Celebrating women’s determination to make their own choices and be their authentic selves is demonstrated both by the art and the lives of award-winning local photographer Chelsea Bradway and Renaissance woman Bobbi Gibb.
Creations recognizing women’s empowerment by both artists will be on display at the Hopkinton Center for the Arts (HCA) show Breaking Away, running from March 8 through April 20 in the Lotvin Family Gallery.
“March is International Women’s Month and I wanted to do something to acknowledge that and celebrate women,” said Sarah Alexander, HCA’s director of visual arts. So Alexander approached both artists, who she calls “two really powerful women.”
Bradway focuses on the strength of ordinary women in her “Be a Lady They Said” series of photos that will be displayed during the show. Smaller versions of the 200 black and white photos she took of women and girls during the middle of the COVID pandemic will be hung from clothes lines along one wall of the Breaking Away exhibit. The series takes its name from the poem by Camille Rainville, which lists all the strictures women face through their lives.
In contrast to the poem, Bradway asked her subjects, who come from all walks of life, to bring whatever was important to them to her unadorned studio and pose in any way they liked. The “women were allowed to present their authentic selves, and to express through their faces and bodies how they felt: free to project their own force, strength, vulnerability, curiosity, whatever they were feeling about their place in the world,” wrote Bradway in her artist’s statement.
Saying her job as an artist was to gather all the individual assertions into one powerful voice of women seeking and being empowered, Bradway concluded, “This exhibition is my way to say that the female voices are whispering, speaking and shouting through these photographs, we will not be quiet.”
All the women and girls shown in the 200 photos will be invited to the HCA show.
Gibb, an icon of female empowerment, was the first woman to run the Boston Marathon in 1966. Dropping into the race as an unregistered participant since women then were not allowed to run in competitions longer than a mile-and-a-half, she finished ahead of two-thirds of the male runners with a time of three hours, 21 minutes, 40 seconds.

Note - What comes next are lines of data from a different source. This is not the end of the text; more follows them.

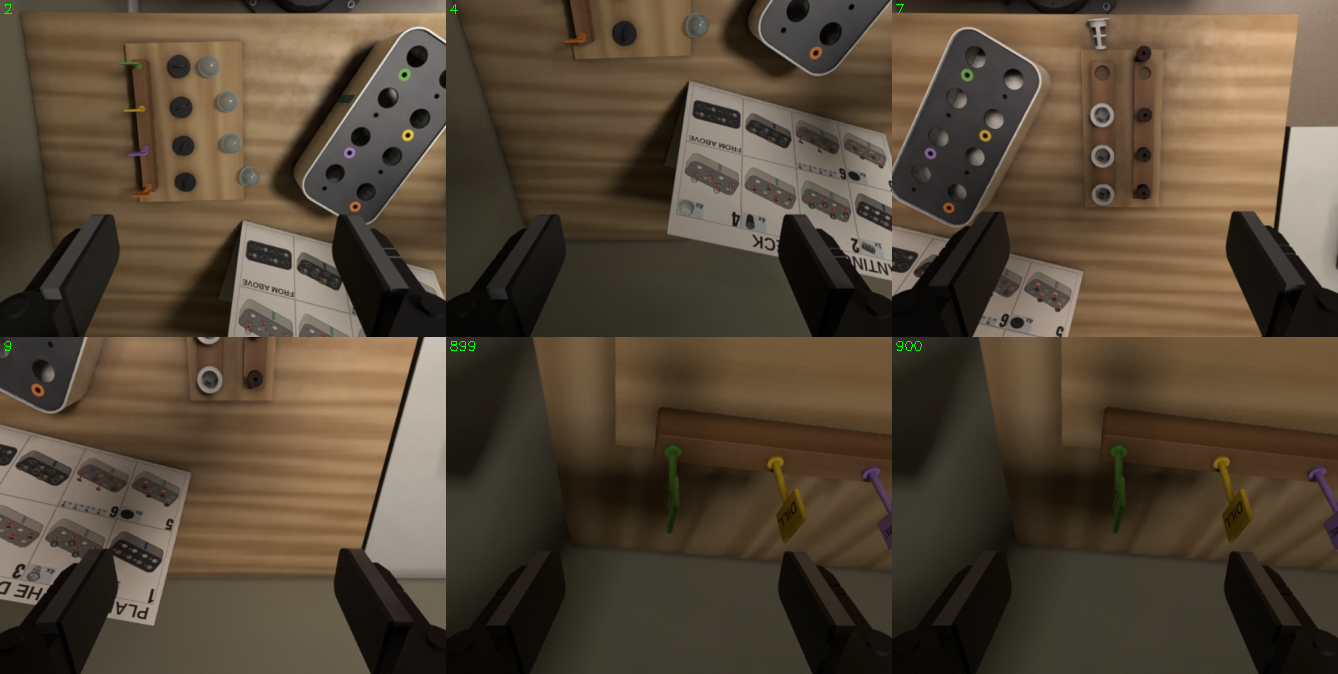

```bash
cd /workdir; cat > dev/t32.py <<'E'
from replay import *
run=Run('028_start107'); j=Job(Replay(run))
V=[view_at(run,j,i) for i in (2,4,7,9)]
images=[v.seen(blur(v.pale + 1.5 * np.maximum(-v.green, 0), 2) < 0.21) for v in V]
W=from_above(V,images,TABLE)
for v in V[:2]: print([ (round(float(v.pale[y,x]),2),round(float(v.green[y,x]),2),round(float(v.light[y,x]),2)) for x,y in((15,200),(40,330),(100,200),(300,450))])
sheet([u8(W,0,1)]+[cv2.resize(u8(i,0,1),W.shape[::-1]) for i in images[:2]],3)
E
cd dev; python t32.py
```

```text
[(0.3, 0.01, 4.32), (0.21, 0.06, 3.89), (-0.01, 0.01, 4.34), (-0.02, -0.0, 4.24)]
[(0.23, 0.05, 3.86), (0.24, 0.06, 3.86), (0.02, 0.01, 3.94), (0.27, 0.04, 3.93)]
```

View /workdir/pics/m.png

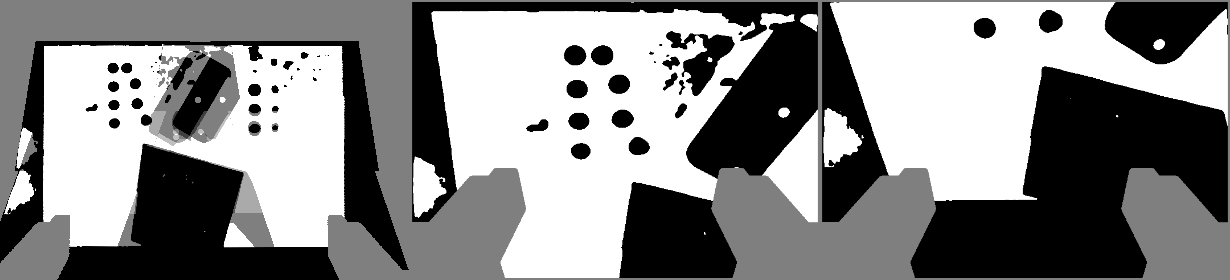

Besides her athletic prowess, Gibb is an attorney, has worked as a neuroscientist and expresses herself through her writings, sculptures and paintings. The HCA show will feature a selection of her smaller bronze sculptures of women in motion along with impressionistic and abstract paintings reflecting the patterns she feels a kinship with in nature. “Each living thing seems so exquisitely aware of itself. It speaks to me in a language beyond words,” she wrote in her book ‘Wind in the Fire.’ ”
Breaking Away also will include historical photographs and articles about Gibb and her 1966 trailblazing run for women. In addition, HCA currently is the site for Gibb’s sculpture memorializing her first marathon run, A Girl in Motion. The sculpture will be placed in its permanent home near the Boston Marathon start line in the near future.
Reflecting on the show that combines the artists’ talents, Alexander said, “We wanted the powerful running figures to have a conversation with the photos of these ordinary women from all walks of life. And be a celebration of all that is strong and beautiful about women.”
Breaking Away is free and open to the public. Those visiting the gallery at 98 Hayden Rowe Street are invited to donate menstrual care products for Dignity Matters, a charity that assists women and girls who are without a home or living in poverty.